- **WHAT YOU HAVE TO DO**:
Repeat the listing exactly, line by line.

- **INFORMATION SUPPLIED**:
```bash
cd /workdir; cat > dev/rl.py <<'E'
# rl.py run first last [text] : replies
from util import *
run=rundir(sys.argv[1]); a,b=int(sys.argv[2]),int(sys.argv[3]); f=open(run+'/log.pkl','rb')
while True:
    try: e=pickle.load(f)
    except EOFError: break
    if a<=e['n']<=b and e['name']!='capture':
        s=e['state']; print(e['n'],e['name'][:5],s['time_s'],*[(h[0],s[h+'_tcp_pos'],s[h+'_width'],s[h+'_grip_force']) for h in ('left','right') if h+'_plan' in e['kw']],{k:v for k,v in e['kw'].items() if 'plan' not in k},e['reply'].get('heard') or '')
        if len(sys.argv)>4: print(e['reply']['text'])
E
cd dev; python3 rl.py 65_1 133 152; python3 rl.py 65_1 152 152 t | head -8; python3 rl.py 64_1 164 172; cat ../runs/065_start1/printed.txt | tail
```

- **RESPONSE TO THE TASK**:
```bash
cd /workdir; cat > dev/rl.py <<'E'
# rl.py run first last [text] : replies
from util import *
run=rundir(sys.argv[1]); a,b=int(sys.argv[2]),int(sys.argv[3]); f=open(run+'/log.pkl','rb')
while True:
    try: e=pickle.load(f)
    except EOFError: break
    if a<=e['n']<=b and e['name']!='capture':
        s=e['state']; print(e['n'],e['name'][:5],s['time_s'],*[(h[0],s[h+'_tcp_pos'],s[h+'_width'],s[h+'_grip_force']) for h in ('left','right') if h+'_plan' in e['kw']],{k:v for k,v in e['kw'].items() if 'plan' not in k},e['reply'].get('heard') or '')
        if len(sys.argv)>4: print(e['reply']['text'])
E
cd dev; python3 rl.py 65_1 133 152; python3 rl.py 65_1 152 152 t | head -8; python3 rl.py 64_1 164 172; cat ../runs/065_start1/printed.txt | tail
```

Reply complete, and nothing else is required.